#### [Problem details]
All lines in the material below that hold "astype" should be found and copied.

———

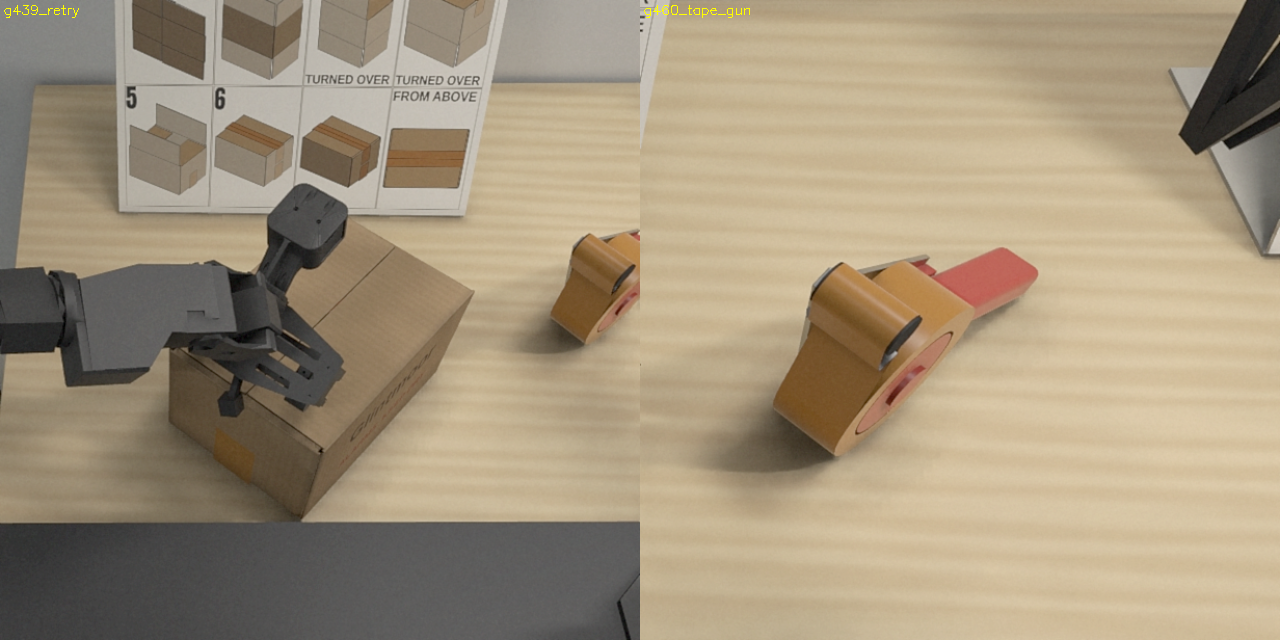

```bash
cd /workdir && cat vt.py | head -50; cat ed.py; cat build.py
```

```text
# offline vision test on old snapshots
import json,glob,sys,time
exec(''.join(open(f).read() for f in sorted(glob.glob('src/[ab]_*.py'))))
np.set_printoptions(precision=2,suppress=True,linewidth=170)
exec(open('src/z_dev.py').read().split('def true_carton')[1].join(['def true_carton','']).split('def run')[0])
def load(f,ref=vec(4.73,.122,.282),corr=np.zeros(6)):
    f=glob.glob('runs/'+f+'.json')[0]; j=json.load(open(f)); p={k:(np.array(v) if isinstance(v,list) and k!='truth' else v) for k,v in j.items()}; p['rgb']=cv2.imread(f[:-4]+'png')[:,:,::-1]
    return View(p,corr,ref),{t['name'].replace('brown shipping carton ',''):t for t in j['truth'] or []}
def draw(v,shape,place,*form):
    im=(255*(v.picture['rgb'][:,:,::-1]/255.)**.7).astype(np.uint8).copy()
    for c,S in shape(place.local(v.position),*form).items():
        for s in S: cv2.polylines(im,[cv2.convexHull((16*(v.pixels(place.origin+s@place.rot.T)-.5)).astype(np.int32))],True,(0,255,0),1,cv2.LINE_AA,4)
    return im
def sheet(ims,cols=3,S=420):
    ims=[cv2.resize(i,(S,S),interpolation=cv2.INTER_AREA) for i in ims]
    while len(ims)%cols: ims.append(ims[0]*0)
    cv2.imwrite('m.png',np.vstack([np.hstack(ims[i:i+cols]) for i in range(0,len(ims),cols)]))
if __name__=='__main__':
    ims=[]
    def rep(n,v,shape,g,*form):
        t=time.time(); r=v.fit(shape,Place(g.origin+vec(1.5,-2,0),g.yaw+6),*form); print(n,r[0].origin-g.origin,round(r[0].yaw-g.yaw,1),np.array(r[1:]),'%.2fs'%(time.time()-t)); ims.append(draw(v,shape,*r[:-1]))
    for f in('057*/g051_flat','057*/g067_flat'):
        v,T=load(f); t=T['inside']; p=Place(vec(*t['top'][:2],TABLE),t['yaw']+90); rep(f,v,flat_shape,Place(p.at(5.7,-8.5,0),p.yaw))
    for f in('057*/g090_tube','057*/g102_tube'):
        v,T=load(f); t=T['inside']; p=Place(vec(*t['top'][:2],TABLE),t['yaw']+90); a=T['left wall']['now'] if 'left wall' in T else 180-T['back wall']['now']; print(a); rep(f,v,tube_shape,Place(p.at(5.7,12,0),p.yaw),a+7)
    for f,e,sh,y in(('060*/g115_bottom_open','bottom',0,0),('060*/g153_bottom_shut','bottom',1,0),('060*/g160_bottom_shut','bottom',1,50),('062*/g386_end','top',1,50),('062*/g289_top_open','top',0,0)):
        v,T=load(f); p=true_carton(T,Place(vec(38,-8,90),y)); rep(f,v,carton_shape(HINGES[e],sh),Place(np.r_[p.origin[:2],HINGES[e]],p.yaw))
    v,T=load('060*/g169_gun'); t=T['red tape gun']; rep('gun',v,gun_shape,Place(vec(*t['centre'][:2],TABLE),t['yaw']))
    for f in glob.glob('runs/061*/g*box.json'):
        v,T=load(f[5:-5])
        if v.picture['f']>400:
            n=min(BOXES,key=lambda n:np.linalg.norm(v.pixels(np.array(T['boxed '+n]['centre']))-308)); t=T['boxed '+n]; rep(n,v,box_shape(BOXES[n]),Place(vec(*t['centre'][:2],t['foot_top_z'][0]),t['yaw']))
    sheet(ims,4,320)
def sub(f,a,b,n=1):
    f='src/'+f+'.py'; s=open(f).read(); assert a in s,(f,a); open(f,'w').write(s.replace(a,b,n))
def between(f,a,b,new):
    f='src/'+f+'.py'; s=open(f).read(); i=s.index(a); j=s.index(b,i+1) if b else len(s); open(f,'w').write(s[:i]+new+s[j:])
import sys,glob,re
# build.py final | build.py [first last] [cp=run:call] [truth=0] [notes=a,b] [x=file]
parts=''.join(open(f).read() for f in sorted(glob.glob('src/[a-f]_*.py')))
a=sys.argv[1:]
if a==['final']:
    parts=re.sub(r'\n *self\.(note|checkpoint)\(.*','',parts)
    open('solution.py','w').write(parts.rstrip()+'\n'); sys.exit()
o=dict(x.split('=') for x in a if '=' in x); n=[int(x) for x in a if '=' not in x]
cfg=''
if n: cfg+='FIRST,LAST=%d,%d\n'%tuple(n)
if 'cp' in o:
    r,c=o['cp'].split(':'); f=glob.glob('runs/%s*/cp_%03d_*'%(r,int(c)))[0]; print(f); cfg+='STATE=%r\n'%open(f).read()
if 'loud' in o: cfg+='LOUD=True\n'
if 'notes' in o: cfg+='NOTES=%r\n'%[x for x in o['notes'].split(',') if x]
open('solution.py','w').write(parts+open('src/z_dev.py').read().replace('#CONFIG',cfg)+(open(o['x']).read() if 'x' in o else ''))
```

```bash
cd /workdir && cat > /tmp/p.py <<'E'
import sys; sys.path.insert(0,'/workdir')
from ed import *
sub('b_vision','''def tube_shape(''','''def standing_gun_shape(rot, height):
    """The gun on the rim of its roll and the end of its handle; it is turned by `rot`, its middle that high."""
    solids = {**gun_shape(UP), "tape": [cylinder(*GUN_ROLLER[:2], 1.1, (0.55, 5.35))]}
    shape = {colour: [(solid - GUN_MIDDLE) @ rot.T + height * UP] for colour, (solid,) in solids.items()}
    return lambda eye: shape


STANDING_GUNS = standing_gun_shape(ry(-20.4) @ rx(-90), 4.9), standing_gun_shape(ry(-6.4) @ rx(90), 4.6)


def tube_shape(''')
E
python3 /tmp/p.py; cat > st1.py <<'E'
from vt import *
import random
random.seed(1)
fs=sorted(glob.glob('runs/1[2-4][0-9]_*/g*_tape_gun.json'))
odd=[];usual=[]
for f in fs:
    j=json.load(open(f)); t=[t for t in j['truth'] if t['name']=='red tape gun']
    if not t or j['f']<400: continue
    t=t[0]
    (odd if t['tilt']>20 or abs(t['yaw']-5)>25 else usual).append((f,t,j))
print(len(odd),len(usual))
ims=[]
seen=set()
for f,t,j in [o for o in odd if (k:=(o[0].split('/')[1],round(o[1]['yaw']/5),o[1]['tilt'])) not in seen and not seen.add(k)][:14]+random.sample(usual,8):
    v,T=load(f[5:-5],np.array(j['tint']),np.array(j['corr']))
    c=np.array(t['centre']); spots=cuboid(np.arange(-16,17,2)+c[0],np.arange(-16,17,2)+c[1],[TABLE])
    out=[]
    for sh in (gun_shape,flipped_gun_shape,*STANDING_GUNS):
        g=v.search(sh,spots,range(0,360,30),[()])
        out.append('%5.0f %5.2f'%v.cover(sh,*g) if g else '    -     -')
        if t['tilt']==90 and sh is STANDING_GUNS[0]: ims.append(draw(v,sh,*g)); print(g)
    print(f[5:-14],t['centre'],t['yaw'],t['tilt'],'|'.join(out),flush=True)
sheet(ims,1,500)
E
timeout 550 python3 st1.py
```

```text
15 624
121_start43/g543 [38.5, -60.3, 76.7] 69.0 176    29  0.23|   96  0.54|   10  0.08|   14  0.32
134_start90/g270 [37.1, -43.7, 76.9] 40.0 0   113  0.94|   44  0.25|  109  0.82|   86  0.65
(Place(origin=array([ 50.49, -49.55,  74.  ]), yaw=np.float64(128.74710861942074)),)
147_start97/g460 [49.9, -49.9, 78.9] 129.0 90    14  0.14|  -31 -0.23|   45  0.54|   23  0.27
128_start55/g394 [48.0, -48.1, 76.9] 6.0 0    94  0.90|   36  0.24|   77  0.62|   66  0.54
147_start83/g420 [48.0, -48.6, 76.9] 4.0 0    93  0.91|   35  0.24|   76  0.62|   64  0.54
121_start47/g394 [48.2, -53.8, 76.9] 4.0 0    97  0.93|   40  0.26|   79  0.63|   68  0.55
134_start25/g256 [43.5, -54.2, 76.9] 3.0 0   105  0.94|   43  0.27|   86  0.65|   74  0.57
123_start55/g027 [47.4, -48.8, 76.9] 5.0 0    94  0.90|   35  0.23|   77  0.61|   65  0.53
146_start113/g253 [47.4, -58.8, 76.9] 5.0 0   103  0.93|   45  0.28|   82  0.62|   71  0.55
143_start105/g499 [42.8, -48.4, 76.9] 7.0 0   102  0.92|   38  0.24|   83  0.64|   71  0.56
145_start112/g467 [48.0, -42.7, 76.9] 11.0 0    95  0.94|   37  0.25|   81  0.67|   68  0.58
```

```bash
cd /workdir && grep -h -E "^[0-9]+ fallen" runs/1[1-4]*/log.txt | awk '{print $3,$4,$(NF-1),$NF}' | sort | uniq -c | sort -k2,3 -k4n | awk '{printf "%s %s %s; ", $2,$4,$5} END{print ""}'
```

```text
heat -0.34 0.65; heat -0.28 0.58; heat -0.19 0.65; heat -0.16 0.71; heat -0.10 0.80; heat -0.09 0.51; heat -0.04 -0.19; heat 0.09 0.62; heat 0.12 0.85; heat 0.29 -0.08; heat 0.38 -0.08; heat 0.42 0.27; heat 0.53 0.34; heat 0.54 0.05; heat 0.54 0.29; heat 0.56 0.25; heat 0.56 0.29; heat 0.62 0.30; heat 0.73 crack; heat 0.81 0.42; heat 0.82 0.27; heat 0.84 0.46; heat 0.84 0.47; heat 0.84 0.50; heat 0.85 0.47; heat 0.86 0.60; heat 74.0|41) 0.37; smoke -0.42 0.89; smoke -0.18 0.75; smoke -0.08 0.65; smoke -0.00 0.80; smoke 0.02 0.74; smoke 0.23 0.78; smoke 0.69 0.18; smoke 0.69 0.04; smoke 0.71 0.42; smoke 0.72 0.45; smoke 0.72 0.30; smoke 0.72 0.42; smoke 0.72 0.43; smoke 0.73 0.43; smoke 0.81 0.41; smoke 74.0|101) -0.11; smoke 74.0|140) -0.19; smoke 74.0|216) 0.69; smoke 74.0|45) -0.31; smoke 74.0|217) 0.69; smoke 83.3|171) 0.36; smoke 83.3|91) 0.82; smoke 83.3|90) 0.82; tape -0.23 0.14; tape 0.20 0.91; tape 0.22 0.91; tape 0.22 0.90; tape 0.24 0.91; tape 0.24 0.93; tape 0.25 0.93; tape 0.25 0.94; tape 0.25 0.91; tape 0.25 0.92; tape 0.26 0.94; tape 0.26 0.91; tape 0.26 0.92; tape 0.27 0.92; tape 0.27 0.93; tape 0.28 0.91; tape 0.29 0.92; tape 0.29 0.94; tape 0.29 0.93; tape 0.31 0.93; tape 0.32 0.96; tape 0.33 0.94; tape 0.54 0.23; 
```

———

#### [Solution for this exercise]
    im=(255*(v.picture['rgb'][:,:,::-1]/255.)**.7).astype(np.uint8).copy()
        for s in S: cv2.polylines(im,[cv2.convexHull((16*(v.pixels(place.origin+s@place.rot.T)-.5)).astype(np.int32))],True,(0,255,0),1,cv2.LINE_AA,4)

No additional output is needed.